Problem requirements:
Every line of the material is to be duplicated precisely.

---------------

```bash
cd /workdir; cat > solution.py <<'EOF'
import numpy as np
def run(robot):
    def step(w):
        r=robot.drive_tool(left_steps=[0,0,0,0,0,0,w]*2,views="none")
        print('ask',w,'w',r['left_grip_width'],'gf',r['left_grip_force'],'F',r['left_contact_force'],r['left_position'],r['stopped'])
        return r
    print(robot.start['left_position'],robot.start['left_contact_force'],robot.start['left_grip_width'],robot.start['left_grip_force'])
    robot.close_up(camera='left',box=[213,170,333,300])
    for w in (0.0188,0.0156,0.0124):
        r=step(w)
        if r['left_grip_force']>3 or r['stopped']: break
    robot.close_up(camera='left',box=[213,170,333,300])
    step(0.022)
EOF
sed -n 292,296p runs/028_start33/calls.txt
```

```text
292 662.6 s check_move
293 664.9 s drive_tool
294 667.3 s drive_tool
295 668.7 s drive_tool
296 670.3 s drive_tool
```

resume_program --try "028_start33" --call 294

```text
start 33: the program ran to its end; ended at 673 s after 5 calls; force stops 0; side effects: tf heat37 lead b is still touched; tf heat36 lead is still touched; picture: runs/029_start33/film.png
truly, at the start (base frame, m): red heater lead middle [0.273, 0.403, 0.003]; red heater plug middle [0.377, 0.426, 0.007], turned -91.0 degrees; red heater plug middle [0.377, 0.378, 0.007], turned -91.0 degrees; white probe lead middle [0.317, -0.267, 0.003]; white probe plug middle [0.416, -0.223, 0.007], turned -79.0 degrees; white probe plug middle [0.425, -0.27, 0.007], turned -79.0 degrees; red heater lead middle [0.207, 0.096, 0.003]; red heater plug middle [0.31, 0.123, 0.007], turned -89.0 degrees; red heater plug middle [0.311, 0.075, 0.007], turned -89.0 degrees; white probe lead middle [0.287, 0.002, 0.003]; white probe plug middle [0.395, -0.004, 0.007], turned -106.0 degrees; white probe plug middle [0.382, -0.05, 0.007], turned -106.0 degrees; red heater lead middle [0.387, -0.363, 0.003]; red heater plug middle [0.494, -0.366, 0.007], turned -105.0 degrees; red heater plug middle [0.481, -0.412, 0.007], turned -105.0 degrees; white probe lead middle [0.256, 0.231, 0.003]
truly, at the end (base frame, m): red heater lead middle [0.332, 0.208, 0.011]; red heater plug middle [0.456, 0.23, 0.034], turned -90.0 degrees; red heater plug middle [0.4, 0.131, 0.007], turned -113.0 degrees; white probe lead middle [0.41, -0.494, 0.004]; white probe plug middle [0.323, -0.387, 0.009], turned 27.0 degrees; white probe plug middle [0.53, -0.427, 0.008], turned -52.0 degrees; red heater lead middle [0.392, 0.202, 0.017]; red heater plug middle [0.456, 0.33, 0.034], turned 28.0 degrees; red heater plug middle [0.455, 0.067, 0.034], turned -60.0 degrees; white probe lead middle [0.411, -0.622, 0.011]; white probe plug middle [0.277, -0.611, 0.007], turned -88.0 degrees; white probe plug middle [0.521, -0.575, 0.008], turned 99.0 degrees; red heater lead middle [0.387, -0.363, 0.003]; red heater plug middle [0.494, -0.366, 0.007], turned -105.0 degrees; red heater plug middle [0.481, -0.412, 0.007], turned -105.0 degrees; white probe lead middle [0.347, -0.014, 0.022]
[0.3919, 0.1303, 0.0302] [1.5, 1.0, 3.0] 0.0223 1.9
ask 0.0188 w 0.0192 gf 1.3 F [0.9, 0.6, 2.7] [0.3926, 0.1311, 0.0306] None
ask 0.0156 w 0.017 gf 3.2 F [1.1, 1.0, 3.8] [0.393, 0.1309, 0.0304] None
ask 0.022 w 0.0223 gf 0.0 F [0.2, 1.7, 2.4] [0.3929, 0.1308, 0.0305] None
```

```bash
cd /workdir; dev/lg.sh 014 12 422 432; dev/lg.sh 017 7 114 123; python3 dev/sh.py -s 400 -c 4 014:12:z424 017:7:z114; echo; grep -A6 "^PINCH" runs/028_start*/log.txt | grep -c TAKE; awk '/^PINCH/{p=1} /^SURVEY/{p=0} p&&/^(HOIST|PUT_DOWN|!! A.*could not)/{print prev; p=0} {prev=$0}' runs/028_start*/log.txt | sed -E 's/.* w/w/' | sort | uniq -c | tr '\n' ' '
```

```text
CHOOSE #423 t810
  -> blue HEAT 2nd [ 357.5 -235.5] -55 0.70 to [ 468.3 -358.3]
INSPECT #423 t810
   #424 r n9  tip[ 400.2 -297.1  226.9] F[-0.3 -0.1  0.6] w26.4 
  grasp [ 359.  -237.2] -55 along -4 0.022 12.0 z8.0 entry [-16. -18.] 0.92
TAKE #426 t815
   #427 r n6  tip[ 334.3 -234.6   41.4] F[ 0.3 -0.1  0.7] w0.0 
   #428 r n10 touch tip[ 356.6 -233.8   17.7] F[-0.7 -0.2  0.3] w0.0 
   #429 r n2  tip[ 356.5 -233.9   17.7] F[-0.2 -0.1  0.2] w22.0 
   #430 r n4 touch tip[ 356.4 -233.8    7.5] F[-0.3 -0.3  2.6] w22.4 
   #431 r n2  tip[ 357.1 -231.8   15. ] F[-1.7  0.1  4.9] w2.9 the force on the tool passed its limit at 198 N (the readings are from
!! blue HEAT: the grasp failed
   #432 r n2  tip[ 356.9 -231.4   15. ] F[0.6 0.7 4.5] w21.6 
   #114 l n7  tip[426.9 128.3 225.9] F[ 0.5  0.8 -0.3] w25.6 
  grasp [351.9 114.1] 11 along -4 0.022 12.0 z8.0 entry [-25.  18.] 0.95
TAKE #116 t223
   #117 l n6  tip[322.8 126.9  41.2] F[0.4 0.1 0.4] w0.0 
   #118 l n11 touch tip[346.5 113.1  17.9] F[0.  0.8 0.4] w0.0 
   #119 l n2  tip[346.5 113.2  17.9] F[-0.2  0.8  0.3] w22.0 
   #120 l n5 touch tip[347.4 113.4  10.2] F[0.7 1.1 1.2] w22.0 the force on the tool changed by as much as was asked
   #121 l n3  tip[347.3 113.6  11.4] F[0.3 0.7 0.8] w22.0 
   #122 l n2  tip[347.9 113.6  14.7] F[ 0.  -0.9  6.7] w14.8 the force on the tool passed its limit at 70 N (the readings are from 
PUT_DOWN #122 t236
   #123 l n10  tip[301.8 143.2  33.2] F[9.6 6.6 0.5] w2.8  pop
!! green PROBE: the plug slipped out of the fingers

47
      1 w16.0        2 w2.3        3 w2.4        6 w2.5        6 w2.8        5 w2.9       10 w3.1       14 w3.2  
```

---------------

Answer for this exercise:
```bash
cd /workdir; cat > solution.py <<'EOF'
import numpy as np
def run(robot):
    def step(w):
        r=robot.drive_tool(left_steps=[0,0,0,0,0,0,w]*2,views="none")
        print('ask',w,'w',r['left_grip_width'],'gf',r['left_grip_force'],'F',r['left_contact_force'],r['left_position'],r['stopped'])
        return r
    print(robot.start['left_position'],robot.start['left_contact_force'],robot.start['left_grip_width'],robot.start['left_grip_force'])
    robot.close_up(camera='left',box=[213,170,333,300])
    for w in (0.0188,0.0156,0.0124):
        r=step(w)
        if r['left_grip_force']>3 or r['stopped']: break
    robot.close_up(camera='left',box=[213,170,333,300])
    step(0.022)
EOF
sed -n 292,296p runs/028_start33/calls.txt
```

```text
292 662.6 s check_move
293 664.9 s drive_tool
294 667.3 s drive_tool
295 668.7 s drive_tool
296 670.3 s drive_tool
```

resume_program --try "028_start33" --call 294

```text
start 33: the program ran to its end; ended at 673 s after 5 calls; force stops 0; side effects: tf heat37 lead b is still touched; tf heat36 lead is still touched; picture: runs/029_start33/film.png
truly, at the start (base frame, m): red heater lead middle [0.273, 0.403, 0.003]; red heater plug middle [0.377, 0.426, 0.007], turned -91.0 degrees; red heater plug middle [0.377, 0.378, 0.007], turned -91.0 degrees; white probe lead middle [0.317, -0.267, 0.003]; white probe plug middle [0.416, -0.223, 0.007], turned -79.0 degrees; white probe plug middle [0.425, -0.27, 0.007], turned -79.0 degrees; red heater lead middle [0.207, 0.096, 0.003]; red heater plug middle [0.31, 0.123, 0.007], turned -89.0 degrees; red heater plug middle [0.311, 0.075, 0.007], turned -89.0 degrees; white probe lead middle [0.287, 0.002, 0.003]; white probe plug middle [0.395, -0.004, 0.007], turned -106.0 degrees; white probe plug middle [0.382, -0.05, 0.007], turned -106.0 degrees; red heater lead middle [0.387, -0.363, 0.003]; red heater plug middle [0.494, -0.366, 0.007], turned -105.0 degrees; red heater plug middle [0.481, -0.412, 0.007], turned -105.0 degrees; white probe lead middle [0.256, 0.231, 0.003]
truly, at the end (base frame, m): red heater lead middle [0.332, 0.208, 0.011]; red heater plug middle [0.456, 0.23, 0.034], turned -90.0 degrees; red heater plug middle [0.4, 0.131, 0.007], turned -113.0 degrees; white probe lead middle [0.41, -0.494, 0.004]; white probe plug middle [0.323, -0.387, 0.009], turned 27.0 degrees; white probe plug middle [0.53, -0.427, 0.008], turned -52.0 degrees; red heater lead middle [0.392, 0.202, 0.017]; red heater plug middle [0.456, 0.33, 0.034], turned 28.0 degrees; red heater plug middle [0.455, 0.067, 0.034], turned -60.0 degrees; white probe lead middle [0.411, -0.622, 0.011]; white probe plug middle [0.277, -0.611, 0.007], turned -88.0 degrees; white probe plug middle [0.521, -0.575, 0.008], turned 99.0 degrees; red heater lead middle [0.387, -0.363, 0.003]; red heater plug middle [0.494, -0.366, 0.007], turned -105.0 degrees; red heater plug middle [0.481, -0.412, 0.007], turned -105.0 degrees; white probe lead middle [0.347, -0.014, 0.022]
[0.3919, 0.1303, 0.0302] [1.5, 1.0, 3.0] 0.0223 1.9
ask 0.0188 w 0.0192 gf 1.3 F [0.9, 0.6, 2.7] [0.3926, 0.1311, 0.0306] None
ask 0.0156 w 0.017 gf 3.2 F [1.1, 1.0, 3.8] [0.393, 0.1309, 0.0304] None
ask 0.022 w 0.0223 gf 0.0 F [0.2, 1.7, 2.4] [0.3929, 0.1308, 0.0305] None
```

```bash
cd /workdir; dev/lg.sh 014 12 422 432; dev/lg.sh 017 7 114 123; python3 dev/sh.py -s 400 -c 4 014:12:z424 017:7:z114; echo; grep -A6 "^PINCH" runs/028_start*/log.txt | grep -c TAKE; awk '/^PINCH/{p=1} /^SURVEY/{p=0} p&&/^(HOIST|PUT_DOWN|!! A.*could not)/{print prev; p=0} {prev=$0}' runs/028_start*/log.txt | sed -E 's/.* w/w/' | sort | uniq -c | tr '\n' ' '
```

```text
CHOOSE #423 t810
  -> blue HEAT 2nd [ 357.5 -235.5] -55 0.70 to [ 468.3 -358.3]
INSPECT #423 t810
   #424 r n9  tip[ 400.2 -297.1  226.9] F[-0.3 -0.1  0.6] w26.4 
  grasp [ 359.  -237.2] -55 along -4 0.022 12.0 z8.0 entry [-16. -18.] 0.92
TAKE #426 t815
   #427 r n6  tip[ 334.3 -234.6   41.4] F[ 0.3 -0.1  0.7] w0.0 
   #428 r n10 touch tip[ 356.6 -233.8   17.7] F[-0.7 -0.2  0.3] w0.0 
   #429 r n2  tip[ 356.5 -233.9   17.7] F[-0.2 -0.1  0.2] w22.0 
   #430 r n4 touch tip[ 356.4 -233.8    7.5] F[-0.3 -0.3  2.6] w22.4 
   #431 r n2  tip[ 357.1 -231.8   15. ] F[-1.7  0.1  4.9] w2.9 the force on the tool passed its limit at 198 N (the readings are from
!! blue HEAT: the grasp failed
   #432 r n2  tip[ 356.9 -231.4   15. ] F[0.6 0.7 4.5] w21.6 
   #114 l n7  tip[426.9 128.3 225.9] F[ 0.5  0.8 -0.3] w25.6 
  grasp [351.9 114.1] 11 along -4 0.022 12.0 z8.0 entry [-25.  18.] 0.95
TAKE #116 t223
   #117 l n6  tip[322.8 126.9  41.2] F[0.4 0.1 0.4] w0.0 
   #118 l n11 touch tip[346.5 113.1  17.9] F[0.  0.8 0.4] w0.0 
   #119 l n2  tip[346.5 113.2  17.9] F[-0.2  0.8  0.3] w22.0 
   #120 l n5 touch tip[347.4 113.4  10.2] F[0.7 1.1 1.2] w22.0 the force on the tool changed by as much as was asked
   #121 l n3  tip[347.3 113.6  11.4] F[0.3 0.7 0.8] w22.0 
   #122 l n2  tip[347.9 113.6  14.7] F[ 0.  -0.9  6.7] w14.8 the force on the tool passed its limit at 70 N (the readings are from 
PUT_DOWN #122 t236
   #123 l n10  tip[301.8 143.2  33.2] F[9.6 6.6 0.5] w2.8  pop
!! green PROBE: the plug slipped out of the fingers

47
      1 w16.0        2 w2.3        3 w2.4        6 w2.5        6 w2.8        5 w2.9       10 w3.1       14 w3.2  
```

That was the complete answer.